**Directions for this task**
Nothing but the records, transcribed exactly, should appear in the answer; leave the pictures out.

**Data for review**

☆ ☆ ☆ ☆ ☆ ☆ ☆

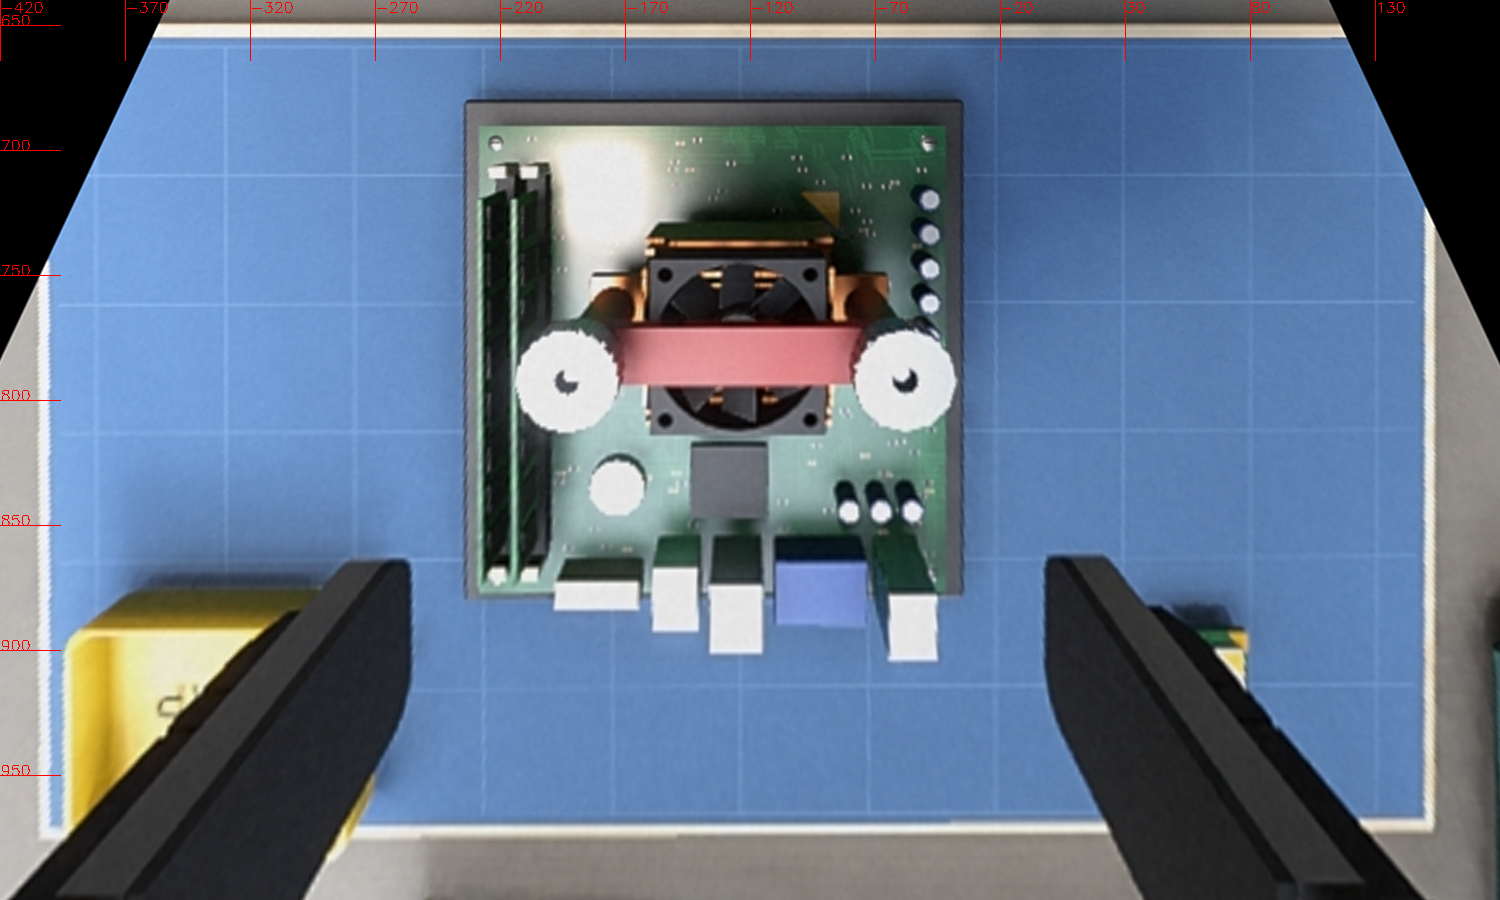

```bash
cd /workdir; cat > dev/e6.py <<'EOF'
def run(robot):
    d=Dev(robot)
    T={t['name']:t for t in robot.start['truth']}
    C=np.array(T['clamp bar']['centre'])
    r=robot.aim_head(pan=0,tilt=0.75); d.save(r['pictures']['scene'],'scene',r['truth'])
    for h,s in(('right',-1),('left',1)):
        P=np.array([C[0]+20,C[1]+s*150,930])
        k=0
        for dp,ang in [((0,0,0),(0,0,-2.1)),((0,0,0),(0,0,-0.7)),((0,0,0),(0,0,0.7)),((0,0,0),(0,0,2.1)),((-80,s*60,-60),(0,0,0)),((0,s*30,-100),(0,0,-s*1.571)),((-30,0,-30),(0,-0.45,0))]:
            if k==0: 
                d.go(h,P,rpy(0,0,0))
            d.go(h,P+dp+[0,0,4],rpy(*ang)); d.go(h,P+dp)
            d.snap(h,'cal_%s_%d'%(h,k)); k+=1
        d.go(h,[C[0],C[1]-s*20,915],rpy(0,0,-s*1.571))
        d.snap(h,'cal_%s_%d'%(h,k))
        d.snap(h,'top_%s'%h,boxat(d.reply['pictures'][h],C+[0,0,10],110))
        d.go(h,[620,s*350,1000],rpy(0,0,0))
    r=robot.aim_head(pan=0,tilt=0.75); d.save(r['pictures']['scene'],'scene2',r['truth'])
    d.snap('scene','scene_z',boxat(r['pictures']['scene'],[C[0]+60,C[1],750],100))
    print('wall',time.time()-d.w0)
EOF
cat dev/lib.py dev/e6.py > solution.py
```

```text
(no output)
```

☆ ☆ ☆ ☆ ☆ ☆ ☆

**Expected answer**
```bash
cd /workdir; cat > dev/e6.py <<'EOF'
def run(robot):
    d=Dev(robot)
    T={t['name']:t for t in robot.start['truth']}
    C=np.array(T['clamp bar']['centre'])
    r=robot.aim_head(pan=0,tilt=0.75); d.save(r['pictures']['scene'],'scene',r['truth'])
    for h,s in(('right',-1),('left',1)):
        P=np.array([C[0]+20,C[1]+s*150,930])
        k=0
        for dp,ang in [((0,0,0),(0,0,-2.1)),((0,0,0),(0,0,-0.7)),((0,0,0),(0,0,0.7)),((0,0,0),(0,0,2.1)),((-80,s*60,-60),(0,0,0)),((0,s*30,-100),(0,0,-s*1.571)),((-30,0,-30),(0,-0.45,0))]:
            if k==0: 
                d.go(h,P,rpy(0,0,0))
            d.go(h,P+dp+[0,0,4],rpy(*ang)); d.go(h,P+dp)
            d.snap(h,'cal_%s_%d'%(h,k)); k+=1
        d.go(h,[C[0],C[1]-s*20,915],rpy(0,0,-s*1.571))
        d.snap(h,'cal_%s_%d'%(h,k))
        d.snap(h,'top_%s'%h,boxat(d.reply['pictures'][h],C+[0,0,10],110))
        d.go(h,[620,s*350,1000],rpy(0,0,0))
    r=robot.aim_head(pan=0,tilt=0.75); d.save(r['pictures']['scene'],'scene2',r['truth'])
    d.snap('scene','scene_z',boxat(r['pictures']['scene'],[C[0]+60,C[1],750],100))
    print('wall',time.time()-d.w0)
EOF
cat dev/lib.py dev/e6.py > solution.py
```

```text
(no output)
```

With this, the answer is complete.